Your role is to carefully read each ticket, understand the customer's issue,
and provide a classification that our support team can use to route the ticket
to the appropriate department. You should consider the following categories
when classifying tickets: billing issues, technical problems, account access,
feature requests, and general inquiries. Please be thorough in your analysis
and provide a confidence score along with your classification. It is important
that you respond in a structured format so that our automated systems can
parse your response correctly. Always include the category, confidence score,
and a brief explanation of why you chose that category.
"""
# AFTER: 500 tokens — same behavior, fewer tokens
LEAN_SYSTEM = """Classify support tickets into: billing, technical, access, feature_request, general.

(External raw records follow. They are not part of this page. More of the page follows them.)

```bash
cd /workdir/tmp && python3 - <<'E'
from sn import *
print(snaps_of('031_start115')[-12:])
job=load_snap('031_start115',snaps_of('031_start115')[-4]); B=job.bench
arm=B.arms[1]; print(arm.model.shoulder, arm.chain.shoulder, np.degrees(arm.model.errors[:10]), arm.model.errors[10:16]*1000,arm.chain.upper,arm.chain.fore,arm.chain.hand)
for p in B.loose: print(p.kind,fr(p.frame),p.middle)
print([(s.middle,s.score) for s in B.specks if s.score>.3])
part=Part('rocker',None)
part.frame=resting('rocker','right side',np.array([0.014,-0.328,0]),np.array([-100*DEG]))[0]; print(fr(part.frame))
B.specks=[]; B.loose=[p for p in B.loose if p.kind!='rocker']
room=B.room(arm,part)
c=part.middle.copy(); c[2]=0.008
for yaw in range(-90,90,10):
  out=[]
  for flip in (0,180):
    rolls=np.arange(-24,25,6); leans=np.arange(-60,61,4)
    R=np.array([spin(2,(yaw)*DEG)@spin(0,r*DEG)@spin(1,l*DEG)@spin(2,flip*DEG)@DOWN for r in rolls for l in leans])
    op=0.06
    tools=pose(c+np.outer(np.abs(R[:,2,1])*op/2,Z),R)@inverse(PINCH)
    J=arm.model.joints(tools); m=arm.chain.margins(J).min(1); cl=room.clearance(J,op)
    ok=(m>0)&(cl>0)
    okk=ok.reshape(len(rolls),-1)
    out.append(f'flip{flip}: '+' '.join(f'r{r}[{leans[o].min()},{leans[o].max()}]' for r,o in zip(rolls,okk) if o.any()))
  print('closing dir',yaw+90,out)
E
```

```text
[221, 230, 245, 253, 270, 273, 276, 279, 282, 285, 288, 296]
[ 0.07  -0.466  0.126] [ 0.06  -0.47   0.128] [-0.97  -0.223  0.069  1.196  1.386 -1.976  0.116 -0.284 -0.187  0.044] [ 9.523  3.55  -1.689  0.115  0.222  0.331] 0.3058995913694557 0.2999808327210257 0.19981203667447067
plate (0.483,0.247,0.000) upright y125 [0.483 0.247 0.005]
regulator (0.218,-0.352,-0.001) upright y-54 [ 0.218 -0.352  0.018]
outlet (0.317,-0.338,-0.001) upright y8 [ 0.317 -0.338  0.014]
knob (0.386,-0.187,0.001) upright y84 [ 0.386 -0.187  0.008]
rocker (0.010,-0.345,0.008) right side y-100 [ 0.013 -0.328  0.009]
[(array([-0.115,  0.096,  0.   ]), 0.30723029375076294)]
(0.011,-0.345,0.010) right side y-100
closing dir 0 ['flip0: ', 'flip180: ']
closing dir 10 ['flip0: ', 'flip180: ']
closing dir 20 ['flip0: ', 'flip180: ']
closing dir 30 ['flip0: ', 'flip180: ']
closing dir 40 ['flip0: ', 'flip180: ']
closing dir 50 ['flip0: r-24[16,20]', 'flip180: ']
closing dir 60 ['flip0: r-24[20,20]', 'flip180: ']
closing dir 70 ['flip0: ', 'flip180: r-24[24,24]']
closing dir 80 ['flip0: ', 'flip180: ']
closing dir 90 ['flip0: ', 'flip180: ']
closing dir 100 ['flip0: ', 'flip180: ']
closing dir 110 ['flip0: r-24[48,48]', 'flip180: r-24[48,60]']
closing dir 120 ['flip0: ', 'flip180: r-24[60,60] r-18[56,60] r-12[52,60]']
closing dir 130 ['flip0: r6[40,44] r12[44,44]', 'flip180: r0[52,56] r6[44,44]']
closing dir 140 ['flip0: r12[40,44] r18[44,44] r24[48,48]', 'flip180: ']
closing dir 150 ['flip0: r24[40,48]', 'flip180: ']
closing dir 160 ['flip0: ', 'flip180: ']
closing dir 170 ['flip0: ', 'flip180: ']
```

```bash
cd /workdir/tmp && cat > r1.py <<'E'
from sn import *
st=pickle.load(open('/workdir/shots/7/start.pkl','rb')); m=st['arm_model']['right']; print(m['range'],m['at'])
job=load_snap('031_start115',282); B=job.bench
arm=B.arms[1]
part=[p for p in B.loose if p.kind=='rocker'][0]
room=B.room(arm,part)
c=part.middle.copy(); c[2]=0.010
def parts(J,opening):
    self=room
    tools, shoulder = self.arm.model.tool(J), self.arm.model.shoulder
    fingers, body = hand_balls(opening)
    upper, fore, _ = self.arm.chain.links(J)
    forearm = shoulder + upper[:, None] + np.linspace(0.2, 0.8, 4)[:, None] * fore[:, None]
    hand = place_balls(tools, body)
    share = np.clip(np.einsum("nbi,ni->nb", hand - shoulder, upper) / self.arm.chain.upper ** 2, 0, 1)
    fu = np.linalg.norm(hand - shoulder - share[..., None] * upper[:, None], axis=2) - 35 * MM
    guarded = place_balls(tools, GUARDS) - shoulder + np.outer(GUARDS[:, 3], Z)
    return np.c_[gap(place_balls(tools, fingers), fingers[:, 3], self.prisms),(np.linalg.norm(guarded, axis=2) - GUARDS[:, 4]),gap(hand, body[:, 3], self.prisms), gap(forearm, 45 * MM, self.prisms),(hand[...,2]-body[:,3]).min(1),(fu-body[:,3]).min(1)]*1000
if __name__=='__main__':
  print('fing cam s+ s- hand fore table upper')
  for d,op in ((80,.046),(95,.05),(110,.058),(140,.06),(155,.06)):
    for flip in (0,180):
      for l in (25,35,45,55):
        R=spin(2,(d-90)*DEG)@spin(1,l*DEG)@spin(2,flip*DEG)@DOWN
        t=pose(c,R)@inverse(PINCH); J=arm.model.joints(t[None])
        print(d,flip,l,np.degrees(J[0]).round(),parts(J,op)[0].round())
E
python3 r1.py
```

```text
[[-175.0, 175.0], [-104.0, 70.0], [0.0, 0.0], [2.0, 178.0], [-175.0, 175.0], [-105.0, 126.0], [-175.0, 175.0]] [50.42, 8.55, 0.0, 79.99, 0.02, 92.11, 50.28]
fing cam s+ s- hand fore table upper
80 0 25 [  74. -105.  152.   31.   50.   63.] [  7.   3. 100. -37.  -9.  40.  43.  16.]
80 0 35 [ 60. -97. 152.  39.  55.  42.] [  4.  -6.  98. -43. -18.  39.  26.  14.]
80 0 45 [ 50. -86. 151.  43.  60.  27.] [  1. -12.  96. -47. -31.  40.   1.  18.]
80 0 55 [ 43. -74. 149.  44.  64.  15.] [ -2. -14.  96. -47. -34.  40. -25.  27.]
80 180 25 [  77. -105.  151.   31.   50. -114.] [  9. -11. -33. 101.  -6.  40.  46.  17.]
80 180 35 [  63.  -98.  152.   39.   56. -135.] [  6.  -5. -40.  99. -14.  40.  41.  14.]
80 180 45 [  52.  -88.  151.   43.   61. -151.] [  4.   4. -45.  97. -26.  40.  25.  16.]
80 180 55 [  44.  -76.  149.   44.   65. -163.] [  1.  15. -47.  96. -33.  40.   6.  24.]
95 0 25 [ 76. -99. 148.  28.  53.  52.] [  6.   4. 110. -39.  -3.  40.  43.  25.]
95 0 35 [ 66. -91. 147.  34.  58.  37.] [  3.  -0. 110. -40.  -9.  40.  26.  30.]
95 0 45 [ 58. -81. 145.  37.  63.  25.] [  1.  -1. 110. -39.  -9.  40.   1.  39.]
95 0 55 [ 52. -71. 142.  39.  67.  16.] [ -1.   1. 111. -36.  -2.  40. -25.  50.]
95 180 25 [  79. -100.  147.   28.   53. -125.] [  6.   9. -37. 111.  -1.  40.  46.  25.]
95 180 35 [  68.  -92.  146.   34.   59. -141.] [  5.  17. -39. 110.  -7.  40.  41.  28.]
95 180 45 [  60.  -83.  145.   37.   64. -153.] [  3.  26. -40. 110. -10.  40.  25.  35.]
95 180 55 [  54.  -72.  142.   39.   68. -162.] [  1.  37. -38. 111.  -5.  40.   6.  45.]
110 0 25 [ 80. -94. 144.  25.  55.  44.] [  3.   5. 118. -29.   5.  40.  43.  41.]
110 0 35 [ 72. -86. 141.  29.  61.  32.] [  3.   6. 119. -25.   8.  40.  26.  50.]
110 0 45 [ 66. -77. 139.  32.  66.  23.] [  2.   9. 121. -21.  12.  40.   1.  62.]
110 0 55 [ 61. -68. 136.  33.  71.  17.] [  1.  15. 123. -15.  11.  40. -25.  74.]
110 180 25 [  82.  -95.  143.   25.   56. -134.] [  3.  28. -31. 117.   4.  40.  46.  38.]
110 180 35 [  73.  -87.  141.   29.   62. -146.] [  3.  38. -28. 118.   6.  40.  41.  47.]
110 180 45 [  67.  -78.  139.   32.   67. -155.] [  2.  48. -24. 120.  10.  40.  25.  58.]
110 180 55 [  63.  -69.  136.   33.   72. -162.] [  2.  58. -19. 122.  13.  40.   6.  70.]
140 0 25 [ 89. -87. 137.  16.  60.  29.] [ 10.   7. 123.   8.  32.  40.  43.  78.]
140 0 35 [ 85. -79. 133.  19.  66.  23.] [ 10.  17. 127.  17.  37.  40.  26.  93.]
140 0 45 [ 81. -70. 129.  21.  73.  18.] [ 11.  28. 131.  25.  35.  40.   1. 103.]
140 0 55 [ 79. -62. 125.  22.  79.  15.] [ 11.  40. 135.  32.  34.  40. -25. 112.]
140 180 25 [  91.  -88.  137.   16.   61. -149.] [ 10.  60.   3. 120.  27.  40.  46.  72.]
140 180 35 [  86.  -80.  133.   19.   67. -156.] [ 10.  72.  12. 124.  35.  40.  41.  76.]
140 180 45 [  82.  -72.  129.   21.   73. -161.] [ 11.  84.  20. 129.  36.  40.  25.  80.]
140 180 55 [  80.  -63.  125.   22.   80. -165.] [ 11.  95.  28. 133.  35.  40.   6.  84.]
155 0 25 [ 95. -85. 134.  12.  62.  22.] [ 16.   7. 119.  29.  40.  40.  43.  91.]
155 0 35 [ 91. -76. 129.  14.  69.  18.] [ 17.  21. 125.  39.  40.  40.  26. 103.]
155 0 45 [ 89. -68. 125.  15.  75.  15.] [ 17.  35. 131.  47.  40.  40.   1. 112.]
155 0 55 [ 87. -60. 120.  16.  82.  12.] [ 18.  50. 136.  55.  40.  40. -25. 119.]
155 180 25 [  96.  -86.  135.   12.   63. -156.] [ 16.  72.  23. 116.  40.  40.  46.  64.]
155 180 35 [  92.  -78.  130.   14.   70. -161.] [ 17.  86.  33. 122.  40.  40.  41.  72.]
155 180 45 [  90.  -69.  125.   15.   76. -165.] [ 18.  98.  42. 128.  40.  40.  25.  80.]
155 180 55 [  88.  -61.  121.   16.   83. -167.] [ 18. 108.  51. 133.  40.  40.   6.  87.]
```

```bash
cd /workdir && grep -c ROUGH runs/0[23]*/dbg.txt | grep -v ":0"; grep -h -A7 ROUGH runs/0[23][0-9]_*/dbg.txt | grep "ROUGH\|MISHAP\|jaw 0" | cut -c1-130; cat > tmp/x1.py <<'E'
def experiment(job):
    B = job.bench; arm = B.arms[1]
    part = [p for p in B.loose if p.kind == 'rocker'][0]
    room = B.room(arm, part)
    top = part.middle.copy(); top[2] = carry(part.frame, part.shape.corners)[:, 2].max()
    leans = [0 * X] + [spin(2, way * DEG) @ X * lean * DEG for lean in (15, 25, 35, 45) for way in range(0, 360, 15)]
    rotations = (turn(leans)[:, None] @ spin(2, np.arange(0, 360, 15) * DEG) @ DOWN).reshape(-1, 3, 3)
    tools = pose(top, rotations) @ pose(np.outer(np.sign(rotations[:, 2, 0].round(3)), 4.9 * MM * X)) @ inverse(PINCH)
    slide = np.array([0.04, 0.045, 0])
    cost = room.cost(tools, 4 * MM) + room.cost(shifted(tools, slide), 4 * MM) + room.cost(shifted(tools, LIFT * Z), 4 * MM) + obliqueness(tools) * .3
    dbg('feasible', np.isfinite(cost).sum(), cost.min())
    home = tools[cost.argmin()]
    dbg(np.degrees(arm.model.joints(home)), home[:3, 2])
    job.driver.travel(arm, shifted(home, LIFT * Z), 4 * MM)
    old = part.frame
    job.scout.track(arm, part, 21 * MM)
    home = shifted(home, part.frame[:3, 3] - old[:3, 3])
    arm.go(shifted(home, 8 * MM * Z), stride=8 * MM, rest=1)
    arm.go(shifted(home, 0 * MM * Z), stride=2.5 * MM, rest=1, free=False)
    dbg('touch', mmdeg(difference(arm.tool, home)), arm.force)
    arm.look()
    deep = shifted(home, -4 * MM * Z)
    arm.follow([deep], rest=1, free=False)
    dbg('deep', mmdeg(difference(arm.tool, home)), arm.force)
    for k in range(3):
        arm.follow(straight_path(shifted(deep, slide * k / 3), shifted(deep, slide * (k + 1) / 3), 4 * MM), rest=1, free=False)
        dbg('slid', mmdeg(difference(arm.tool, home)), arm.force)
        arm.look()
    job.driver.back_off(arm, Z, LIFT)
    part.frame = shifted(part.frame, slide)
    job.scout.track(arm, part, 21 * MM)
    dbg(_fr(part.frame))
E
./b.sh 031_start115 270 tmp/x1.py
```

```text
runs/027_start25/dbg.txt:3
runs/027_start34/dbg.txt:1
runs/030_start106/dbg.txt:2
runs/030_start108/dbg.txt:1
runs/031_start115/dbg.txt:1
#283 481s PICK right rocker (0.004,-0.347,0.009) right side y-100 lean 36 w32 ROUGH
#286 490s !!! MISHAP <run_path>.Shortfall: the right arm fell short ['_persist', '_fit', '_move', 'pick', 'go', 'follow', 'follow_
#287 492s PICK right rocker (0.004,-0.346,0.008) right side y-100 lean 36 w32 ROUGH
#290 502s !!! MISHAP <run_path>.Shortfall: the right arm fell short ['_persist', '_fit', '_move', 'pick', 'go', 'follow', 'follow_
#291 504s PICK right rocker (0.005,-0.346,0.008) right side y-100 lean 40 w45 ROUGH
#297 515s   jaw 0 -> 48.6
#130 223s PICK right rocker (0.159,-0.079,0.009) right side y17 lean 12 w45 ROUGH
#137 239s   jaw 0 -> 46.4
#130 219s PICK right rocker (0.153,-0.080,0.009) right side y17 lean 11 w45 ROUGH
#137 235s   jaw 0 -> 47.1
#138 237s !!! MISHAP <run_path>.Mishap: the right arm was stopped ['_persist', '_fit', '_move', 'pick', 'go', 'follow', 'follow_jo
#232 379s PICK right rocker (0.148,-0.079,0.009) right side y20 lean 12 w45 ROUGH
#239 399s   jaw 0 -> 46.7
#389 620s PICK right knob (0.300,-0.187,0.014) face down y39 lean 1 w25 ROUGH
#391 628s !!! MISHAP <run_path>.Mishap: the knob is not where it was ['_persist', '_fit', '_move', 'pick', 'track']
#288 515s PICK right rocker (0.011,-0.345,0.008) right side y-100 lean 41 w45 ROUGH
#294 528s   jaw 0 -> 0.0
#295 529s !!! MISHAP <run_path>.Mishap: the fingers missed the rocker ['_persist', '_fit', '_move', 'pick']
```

Output format: {"category": "...", "confidence": 0.0-1.0, "reason": "one sentence"}
Output only valid JSON. No preamble."""
2. Remove Unused Tool Definitions
Each tool definition adds tokens to every request. The bash tool adds 245 tokens, the text editor adds 700 tokens, and computer use adds 735 tokens per call.
import anthropic
client = anthropic.Anthropic()
# BAD: Including tools you don't need
response = client.messages.create(
model="claude-sonnet-4-6",
max_tokens=1024,
tools=[
{"name": "search_db", "description": "Search the database", "input_schema": {"type": "object", "properties": {"query": {"type": "string"}}}},
{"name": "send_email", "description": "Send an email", "input_schema": {"type": "object", "properties": {"to": {"type": "string"}, "body": {"type": "string"}}}},
{"name": "update_record", "description": "Update a record", "input_schema": {"type": "object", "properties": {"id": {"type": "string"}, "data": {"type": "object"}}}},
],
messages=[{"role": "user", "content": "What is the capital of France?"}],
)
# Wasted ~1,000+ tokens on tool definitions for a simple question
# GOOD: Only include tools when the task needs them
response = client.messages.create(
model="claude-sonnet-4-6",
max_tokens=1024,
messages=[{"role": "user", "content": "What is the capital of France?"}],
)
3. Structure User Messages for Token Efficiency
# BEFORE: Narrative style (~800 tokens)
verbose_prompt = """
I have a JSON file that contains customer data. Each customer has a name,
email, phone number, and subscription status. I need you to go through
the data and find all customers whose subscription has expired. For each
expired customer, I need their name and email address. The data is as follows:
[paste large JSON block here]
"""
# AFTER: Structured style (~400 tokens)
lean_prompt = """Extract expired subscriptions from this data.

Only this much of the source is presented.